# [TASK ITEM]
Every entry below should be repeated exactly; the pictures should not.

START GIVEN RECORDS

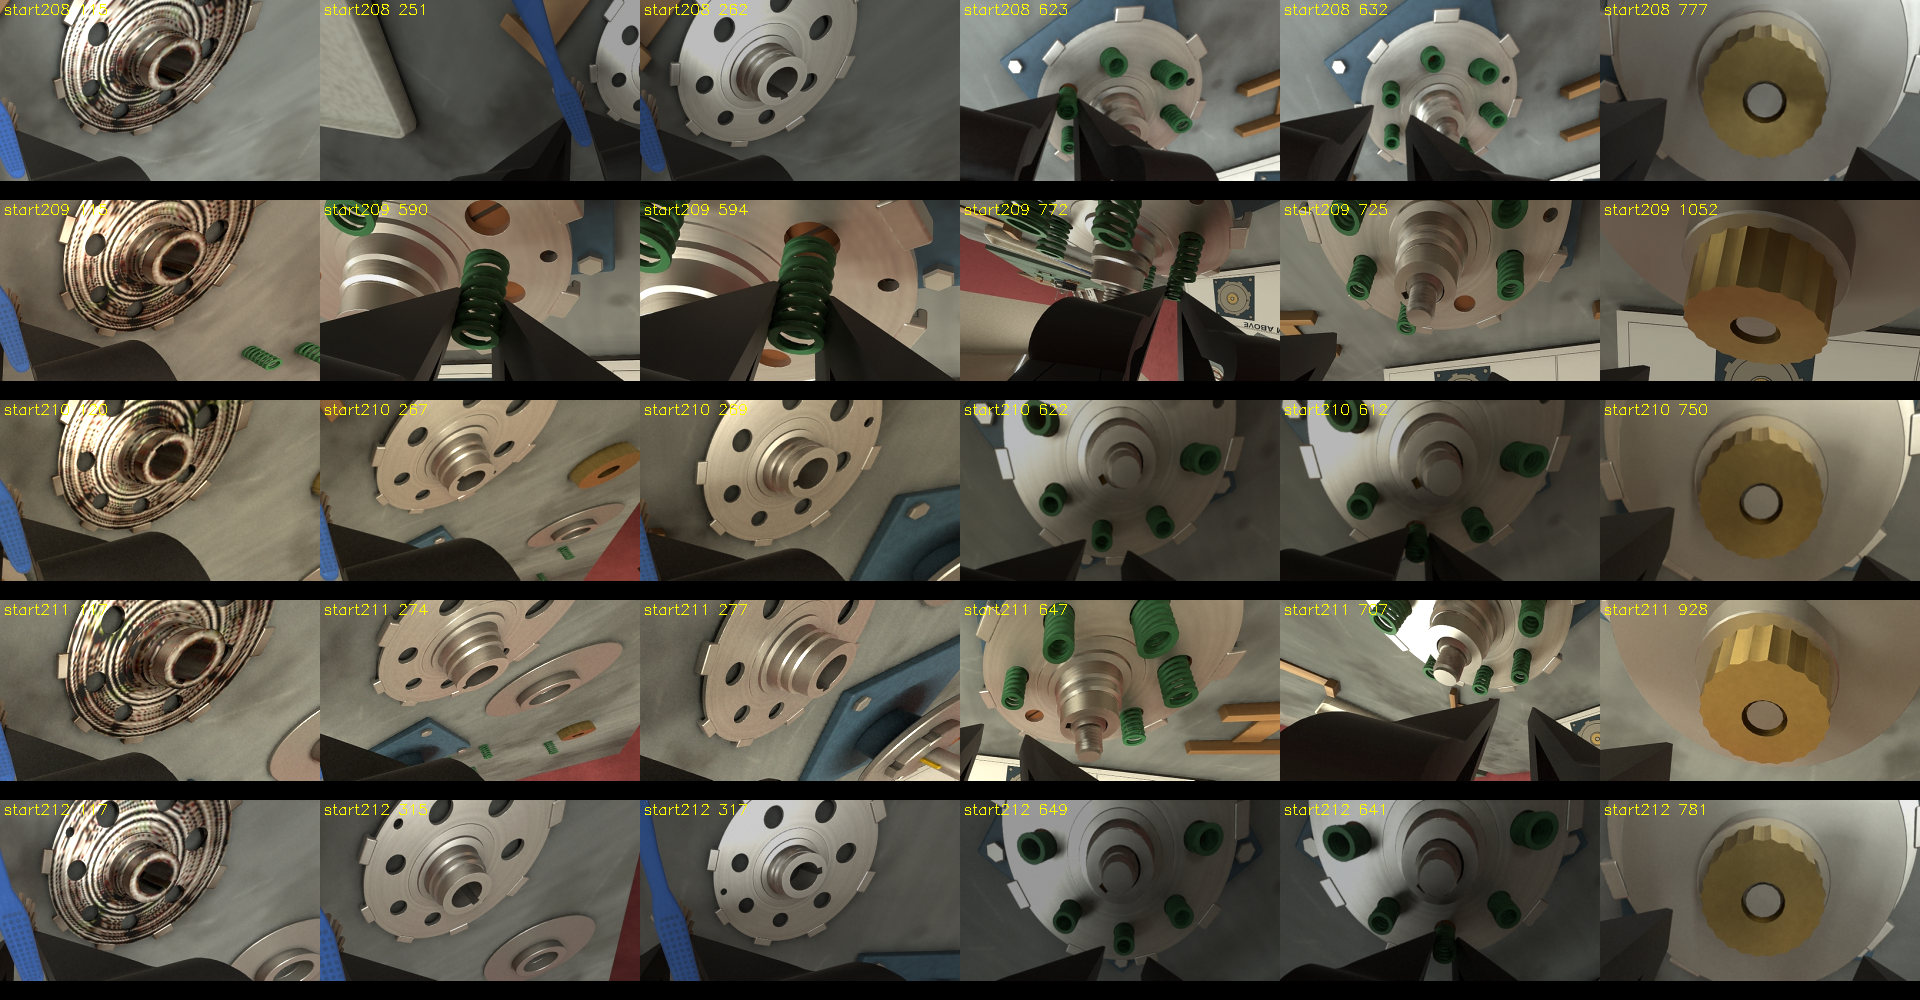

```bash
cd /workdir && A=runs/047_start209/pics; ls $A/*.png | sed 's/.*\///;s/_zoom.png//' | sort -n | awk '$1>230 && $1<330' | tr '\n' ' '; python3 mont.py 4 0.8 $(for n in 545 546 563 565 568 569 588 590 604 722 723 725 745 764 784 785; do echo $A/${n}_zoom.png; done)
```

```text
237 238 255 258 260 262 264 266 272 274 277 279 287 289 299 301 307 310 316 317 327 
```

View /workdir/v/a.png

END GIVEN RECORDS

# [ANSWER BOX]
```bash
cd /workdir && A=runs/047_start209/pics; ls $A/*.png | sed 's/.*\///;s/_zoom.png//' | sort -n | awk '$1>230 && $1<330' | tr '\n' ' '; python3 mont.py 4 0.8 $(for n in 545 546 563 565 568 569 588 590 604 722 723 725 745 764 784 785; do echo $A/${n}_zoom.png; done)
```

```text
237 238 255 258 260 262 264 266 272 274 277 279 287 289 299 301 307 310 316 317 327 
```

View /workdir/v/a.png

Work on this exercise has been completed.